Live album by Amy Winehouse
- Released: 12 November 2012
- Recorded: November 2003; (The Stables); 11 July 2004; (T in the Park); 15 August 2004; (Leicester Summer Sundae); 2006; (Pete Mitchell); 3 November 2006; (Jools Holland); 10 January 2007; (Jo Whiley Live Lounge); 2009; (Big Band Special);
- Genres: R&B; neo soul; jazz; soul;
- Length: 48:25
- Label: Universal

Amy Winehouse chronology
| Lioness: Hidden Treasures (2011) | Amy Winehouse at the BBC (2012) | Amy (2015) |

= Amy Winehouse at the BBC =

Amy Winehouse at the BBC is a posthumous live album by the English singer and songwriter Amy Winehouse. It was released on 12 November 2012 by Universal Music Group. The album, along with Winehouse's previous record Lioness: Hidden Treasures, was released in aid of the Amy Winehouse Foundation. It features live songs performed by Winehouse at BBC specials during 2004 to 2009.

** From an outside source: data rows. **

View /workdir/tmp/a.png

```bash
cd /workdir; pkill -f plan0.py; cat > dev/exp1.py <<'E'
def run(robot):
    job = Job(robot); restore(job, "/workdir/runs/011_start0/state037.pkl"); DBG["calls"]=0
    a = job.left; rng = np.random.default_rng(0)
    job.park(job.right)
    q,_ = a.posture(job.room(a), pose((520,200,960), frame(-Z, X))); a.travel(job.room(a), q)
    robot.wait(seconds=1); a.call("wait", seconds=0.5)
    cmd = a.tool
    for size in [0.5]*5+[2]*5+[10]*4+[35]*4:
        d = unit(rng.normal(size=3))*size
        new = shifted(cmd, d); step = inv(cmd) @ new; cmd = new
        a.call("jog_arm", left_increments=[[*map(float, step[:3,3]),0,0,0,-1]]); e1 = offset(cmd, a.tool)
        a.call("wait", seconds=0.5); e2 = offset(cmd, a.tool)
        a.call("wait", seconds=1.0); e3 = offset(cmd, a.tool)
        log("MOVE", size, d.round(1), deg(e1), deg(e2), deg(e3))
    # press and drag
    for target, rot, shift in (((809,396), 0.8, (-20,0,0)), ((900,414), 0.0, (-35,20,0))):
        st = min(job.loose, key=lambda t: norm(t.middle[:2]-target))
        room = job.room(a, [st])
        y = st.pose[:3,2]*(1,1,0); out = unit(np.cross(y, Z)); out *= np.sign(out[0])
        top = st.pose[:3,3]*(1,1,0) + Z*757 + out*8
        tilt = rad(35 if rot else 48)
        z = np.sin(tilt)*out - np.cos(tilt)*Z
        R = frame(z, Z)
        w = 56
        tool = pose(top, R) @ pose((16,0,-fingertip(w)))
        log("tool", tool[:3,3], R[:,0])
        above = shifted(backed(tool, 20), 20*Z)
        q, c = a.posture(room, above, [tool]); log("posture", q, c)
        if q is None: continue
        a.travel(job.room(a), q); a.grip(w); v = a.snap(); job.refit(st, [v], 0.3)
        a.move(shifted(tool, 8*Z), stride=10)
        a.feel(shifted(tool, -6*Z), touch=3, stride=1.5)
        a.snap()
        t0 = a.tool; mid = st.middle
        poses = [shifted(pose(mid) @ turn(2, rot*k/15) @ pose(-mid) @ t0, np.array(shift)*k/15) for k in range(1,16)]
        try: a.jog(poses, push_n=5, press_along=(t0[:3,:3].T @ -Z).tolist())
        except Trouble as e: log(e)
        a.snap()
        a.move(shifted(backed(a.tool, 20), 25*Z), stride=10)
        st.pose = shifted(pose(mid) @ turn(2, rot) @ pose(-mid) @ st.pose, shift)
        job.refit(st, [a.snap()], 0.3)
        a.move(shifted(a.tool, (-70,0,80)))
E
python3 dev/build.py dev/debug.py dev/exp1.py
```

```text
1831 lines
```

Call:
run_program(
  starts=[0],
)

The album was re-issued on vinyl and CD and added to digital retailers and streaming platforms on 7 May 2021. The new collection consists of the original album, as well as A Tribute to Amy Winehouse by Jools Holland and Amy Winehouse – BBC One Sessions Live at Porchester Hall. The latter two were previously included as DVDs in the original deluxe box set, but were made available in audio form for the first time.

==Reception==

The album was released to moderately positive critical reviews, with aggregator Metacritic assigning a positive review score of 64%, indicating generally favourable reception. Gary Mulholland of the BBC wrote that the set "stands as an alternative Best Of, showcasing her skills as a live performer."

Professional ratings
Aggregate scores
| Source | Rating |
| Metacritic | 64/100 |
Review scores
| Source | Rating |
| AllMusic | Star |
| BBC | Favourable |
| The Independent | Star |
| NME | Star |
| Pitchfork Media | 3.1/10 |
| San Francisco Chronicle | Favourable |

==Track listing==

| No. | Title | Writer(s) | Length |
|---|---|---|---|
| 1. | "Know You Now" (Leicester Summer Sundae 2004) | Amy Winehouse; Gordon Williams; Earl Chinna Smith; Delroy "Chris" Cooper; Astor Campbell; Donovan Jackson; | 3:55 |
| 2. | "Fuck Me Pumps" (T in the Park 2004) | Winehouse; Salaam Remi; | 3:41 |
| 3. | "In My Bed" (T in the Park 2004) | Winehouse; Remi; | 4:37 |
| 4. | "October Song" (T in the Park 2004) | Winehouse; Matt Rowe; Stefan Skarbek; | 3:41 |
| 5. | "Rehab" (Pete Mitchell 2006) | Winehouse | 3:58 |
| 6. | "You Know I'm No Good" (Jo Whiley Live Lounge 2007) | Winehouse | 3:26 |
| 7. | "Just Friends" (Big Band Special 2009) | Winehouse | 3:17 |
| 8. | "Love Is a Losing Game" (Jools Holland 2009) | Winehouse | 2:49 |
| 9. | "Tears Dry on Their Own" (Jo Whiley Live Lounge 2007) | Winehouse; Nickolas Ashford; Valerie Simpson; | 3:11 |
| 10. | "Best Friends, Right?" (Leicester Summer Sundae 2004) | Winehouse | 3:03 |
| 11. | "I Should Care" (The Stables 2004) | Sammy Cahn; Axel Stordahl; Paul Weston; | 3:39 |
| 12. | "Lullaby of Birdland" (The Stables 2004) | B Y Foster; George Shearing; | 2:34 |
| 13. | "Valerie" (Jo Whiley Live Lounge 2007) | Sean Payne; Dave McCabe; Abi Harding; Boyan Chowdhury; Russell Pritchard; | 3:51 |
| 14. | "To Know Him Is to Love Him" (Pete Mitchell 2006) | Phil Spector | 2:33 |

===Deluxe box set===
In addition to the live album, a box set was released on 19 November 2012. It features the album along with three extra DVDs: Arena: Amy Winehouse – The Day She Came to Dingle (which is also featured in the two-disc version of the album), A Tribute to Amy Winehouse by Jools Holland and Amy Winehouse – BBC One Sessions Live at Porchester Hall.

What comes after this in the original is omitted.